One of the most repeated pieces of advice to writers is to write every day. A worthy goal but not always possible. Life tends to get in our way and we have to answer the call to which situation takes priority any given day.
However, writers write even when not at their keyboards tap-tapping away. Let me list just a few of the places writers are thinking about writing:
- in the shower
- checkout line at the grocery store
- in bed
- filling the dishwasher
- riding the commuter train to work
- filling the gas tank
- changing the baby's diaper
- in church during the sermon ( oh yes, it's done quite often)
- walking for exercise
We have story ideas swirling in our heads long before we sit down to write that first draft. Lines of a poem come to us at strange, and often inopportune, moments. A solution to a problem in the plot of a fiction story pops into our heads when we least expect it.

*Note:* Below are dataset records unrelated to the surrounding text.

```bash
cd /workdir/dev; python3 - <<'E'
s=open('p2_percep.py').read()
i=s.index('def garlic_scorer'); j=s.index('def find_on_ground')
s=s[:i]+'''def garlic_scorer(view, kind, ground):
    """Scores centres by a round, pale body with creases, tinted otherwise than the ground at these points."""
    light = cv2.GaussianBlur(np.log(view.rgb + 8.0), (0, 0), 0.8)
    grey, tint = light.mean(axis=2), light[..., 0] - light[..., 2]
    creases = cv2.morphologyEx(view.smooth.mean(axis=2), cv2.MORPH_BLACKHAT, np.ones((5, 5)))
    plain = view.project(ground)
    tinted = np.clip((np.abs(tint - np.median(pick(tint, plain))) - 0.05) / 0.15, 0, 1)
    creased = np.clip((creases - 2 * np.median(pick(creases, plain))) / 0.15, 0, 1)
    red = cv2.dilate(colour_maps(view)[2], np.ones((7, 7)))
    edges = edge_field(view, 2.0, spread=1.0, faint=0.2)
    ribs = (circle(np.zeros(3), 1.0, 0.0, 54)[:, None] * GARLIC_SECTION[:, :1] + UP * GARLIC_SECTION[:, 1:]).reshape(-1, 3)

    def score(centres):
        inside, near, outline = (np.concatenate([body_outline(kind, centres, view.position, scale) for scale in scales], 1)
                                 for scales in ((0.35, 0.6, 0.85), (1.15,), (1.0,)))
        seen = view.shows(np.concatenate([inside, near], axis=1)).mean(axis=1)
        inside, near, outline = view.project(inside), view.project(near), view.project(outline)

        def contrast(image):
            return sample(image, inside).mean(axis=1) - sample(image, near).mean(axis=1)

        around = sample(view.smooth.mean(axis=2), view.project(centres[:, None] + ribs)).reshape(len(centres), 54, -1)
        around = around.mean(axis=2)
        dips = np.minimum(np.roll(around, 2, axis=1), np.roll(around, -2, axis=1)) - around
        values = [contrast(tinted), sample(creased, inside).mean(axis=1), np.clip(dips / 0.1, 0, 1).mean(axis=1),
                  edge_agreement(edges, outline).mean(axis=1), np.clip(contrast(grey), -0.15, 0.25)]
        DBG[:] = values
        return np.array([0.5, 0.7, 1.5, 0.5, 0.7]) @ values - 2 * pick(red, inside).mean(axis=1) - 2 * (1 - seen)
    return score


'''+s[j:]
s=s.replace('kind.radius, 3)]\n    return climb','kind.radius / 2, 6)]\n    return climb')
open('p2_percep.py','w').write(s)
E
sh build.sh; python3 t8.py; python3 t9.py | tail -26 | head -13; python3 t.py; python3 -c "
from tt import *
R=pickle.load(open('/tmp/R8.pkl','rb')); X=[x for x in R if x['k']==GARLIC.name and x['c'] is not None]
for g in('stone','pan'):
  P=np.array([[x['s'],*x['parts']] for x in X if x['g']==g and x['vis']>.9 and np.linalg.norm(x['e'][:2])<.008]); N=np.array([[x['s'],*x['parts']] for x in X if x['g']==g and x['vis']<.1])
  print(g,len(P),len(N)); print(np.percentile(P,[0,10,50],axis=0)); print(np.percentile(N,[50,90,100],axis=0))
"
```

We're writing when we do research for a story or interview someone that we will write about later. We're writing when we jot down notes to be used later.
Even if you don't write something at the keyboard, or with pen and paper, every day, don't fret. I would bet that you're still writing in one of the ways pointed out above. Just don't stay away from the keyboard too many days in a row. Writing every day can become a habit but the reverse is also true.
I call it "writing in my head". After 20 years of honing my Craft, both on and off the page, or "screen", my Husband says he can actually see the wheels in my brain spinning when I'm "in the Zone". The old song, "Backfield in Motion", to this Writer, always has a different connotation. I can have several "programs" running at the same time. The chase begins as soon as I open my eyes, each day. I hope the Thrill will never be gone.